Guest Post: The Bundles of Joy That Bind You

Mommy, Esq lives in the Boston area (where the winters try their best to get her to move South) with six month old Ned and Penny, and her husband of six years. She is a corporate lawyer by trade, but would love to attempt being a wedding photographer. She says “I love taking photographs and doing storybook photographing – which is why blogging is perfect for me!”

Spending time with my sister and her daughter last week brought back some memories of our newborn days. I can’t say it brought back many memories because frankly I don’t remember a lot – and that is probably for the best. Having a newborn (or two or more) is hard on your marriage. Usually when I cried – which was not that often thankfully – it was about my husband. Husband and I have found a good groove now that I am back at work and things feel more equal. But those early days were all about what I had to do and how I wasn’t feeling supported or appreciated or understood. Here are a few lessons that I have learned along the way…

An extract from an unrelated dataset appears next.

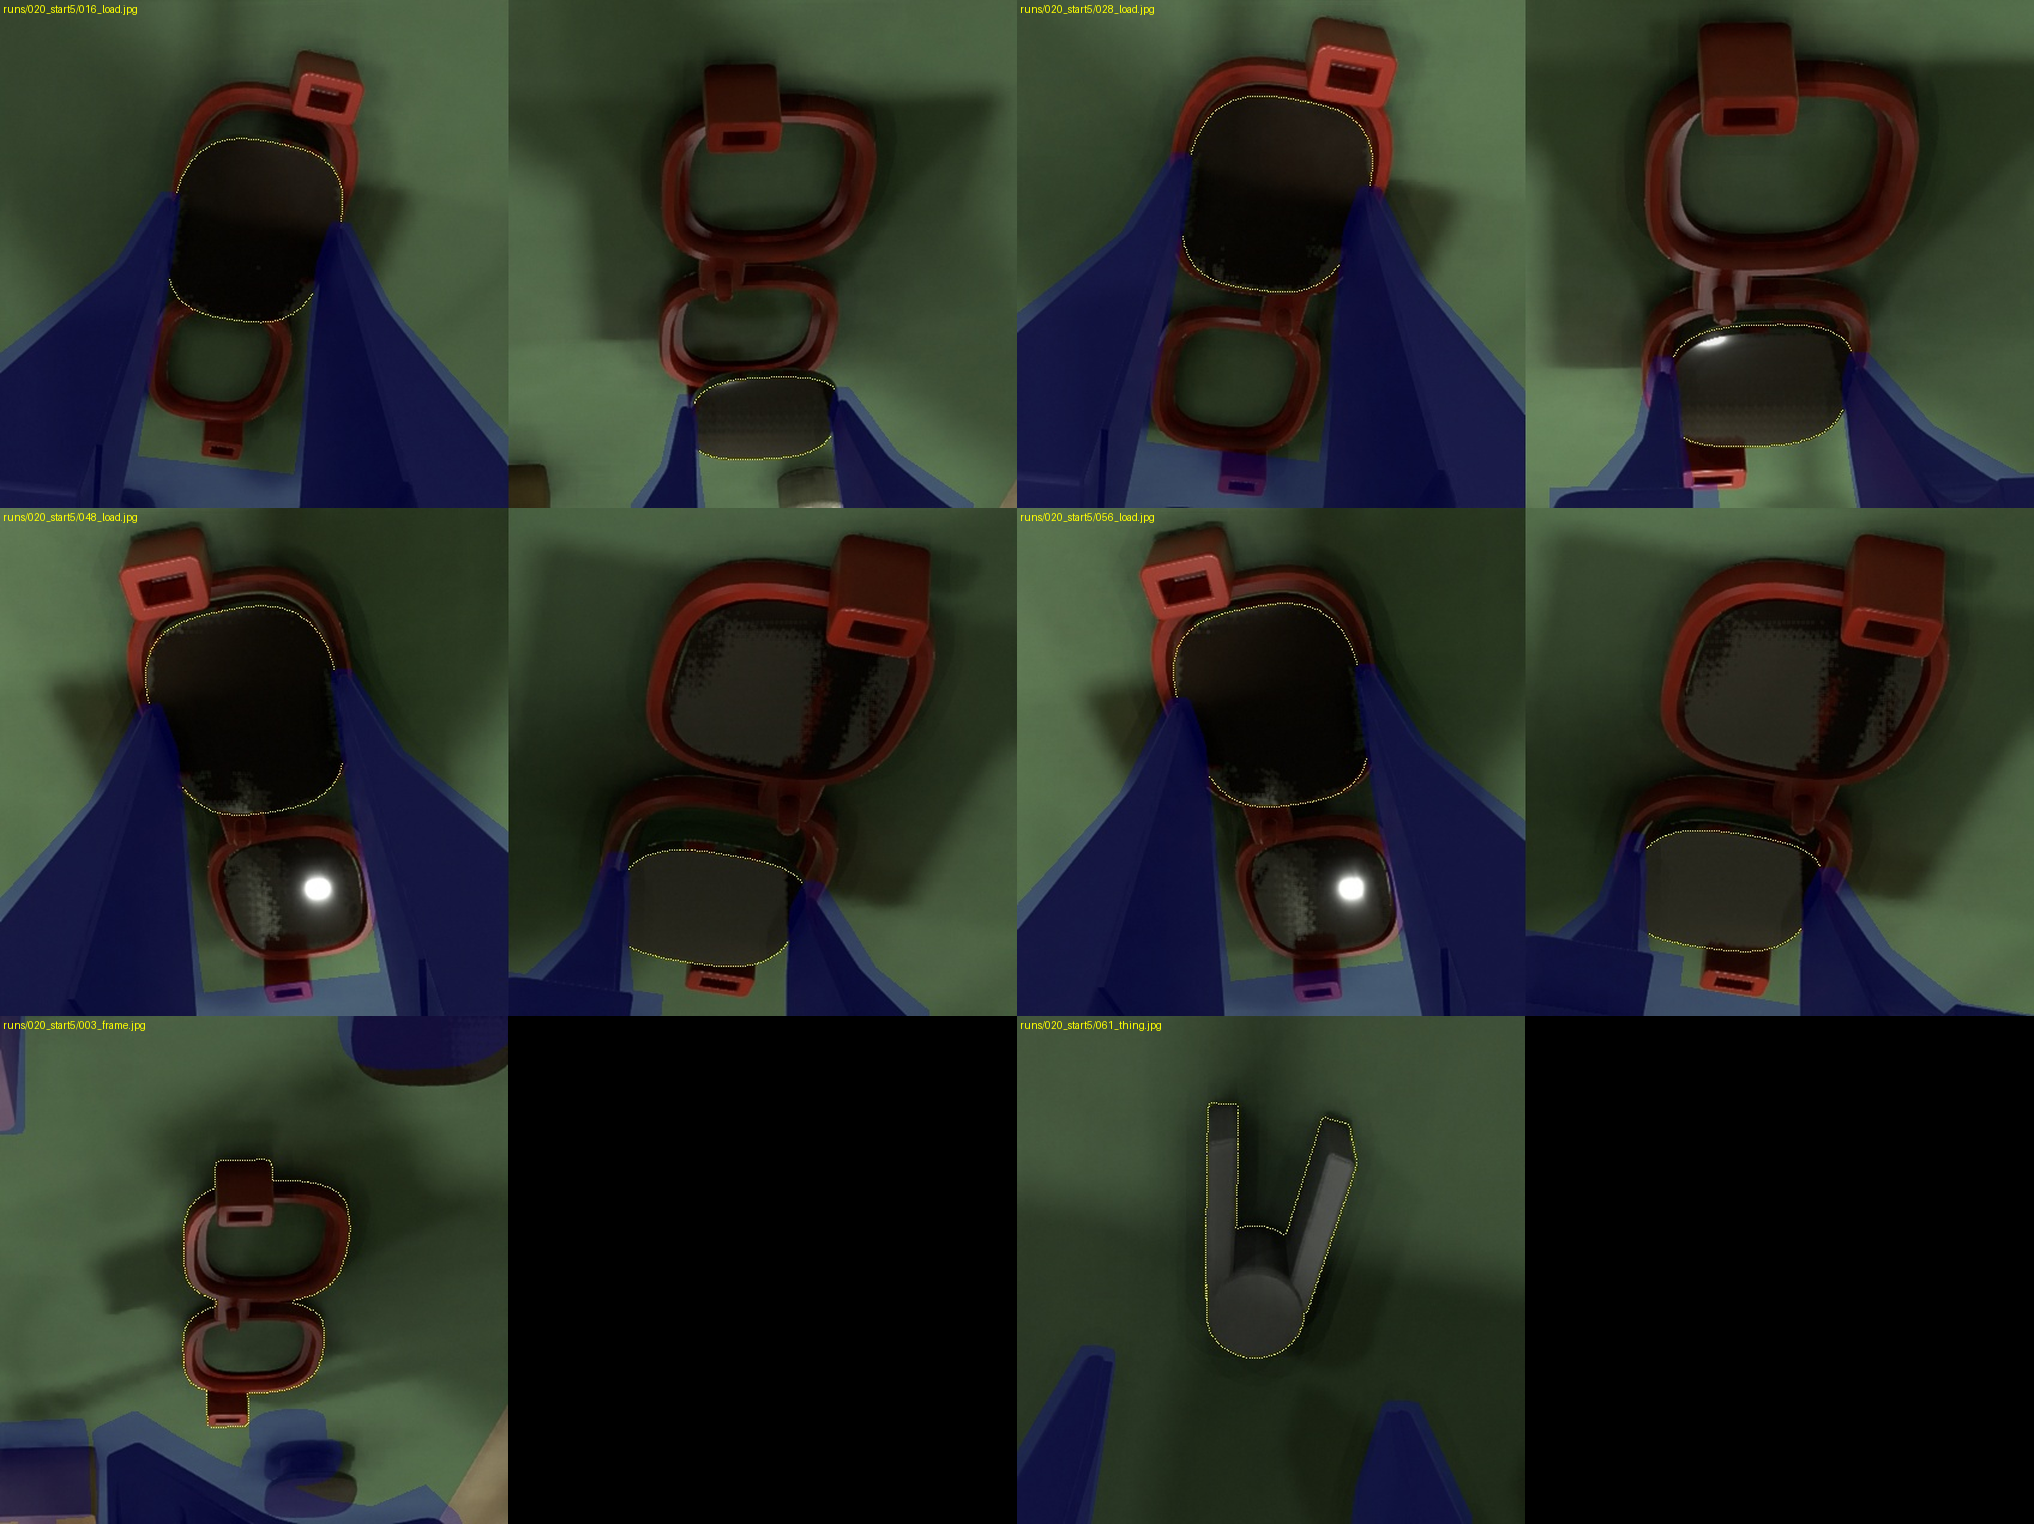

 1. Roadmap. There is no roadmap for new moms – no matter how hard you know breastfeeding will be, how many classes on childcare you take or even if you have hired a baby nurse (as we did) it is The Mommy who is in charge. The Mommy is expected to know everything – how to change a diaper and sooth a cranky baby. How much and when to feed The Baby. When The Baby needs to sleep. If The Mommy is stubborn (ahem) the road the newly created family travels will be that much harder.

2. Mindreading. Husbands can’t read minds. But The Mommy is expected to know everything so why can’t The Husband be expected to read The Mommy’s mind? Can’t The Husband understand the nuances of when The Mommy is about to break-down because dammit The Mommy didn’t want him just to swaddle The Baby she wanted him to hold The Baby and make The Baby STOP CRYING. Or just sit next to The Mommy and talk about how wonderful the kids are while The Mommy breastfeed even if The Husband hates the HGTV/SoapNet show she is watching. Communication is really hard when you are sleep deprived, when you are burning more calories breastfeeding than a marathon runner and when your mind is consumed by details of poop and last feeding times.

3. Changing Roles. The Mommy was (just) a Lawyer, Wife or some such person 10 minutess before the baby(ies) popped out. Now The Mommy is supposed to be 100% about her kid(s). See #1 – where is the instruction manual? How come The Husband can complain about being sleep deprived when he is only getting up once a night (or not at all)? Suddenly The Mommy is supposed to cook dinner when it used to be all take out; do the laundry when it was a 50-50 job in the past? The Mommy does NOT = Housewife. The Husband shouldn’t be worrying about paying bills or opening mail or anything not 100% baby-related when he is home with The Mommy – that can wait until The Baby is asleep.

4. Worst Time of Day. The Mommy will be calling Husband every 10 mins after 4 pm asking when he is going to come home. Because the time from 4 pm to bedtime is a Soul Sucking couple of hours. And if you are pumping and breastfeeding (or trying to) it is even worse because you are so exhausted from the life being sucked out of you. If someone else tells The Mommy she should be sleeping when the babies do she will probably kill them.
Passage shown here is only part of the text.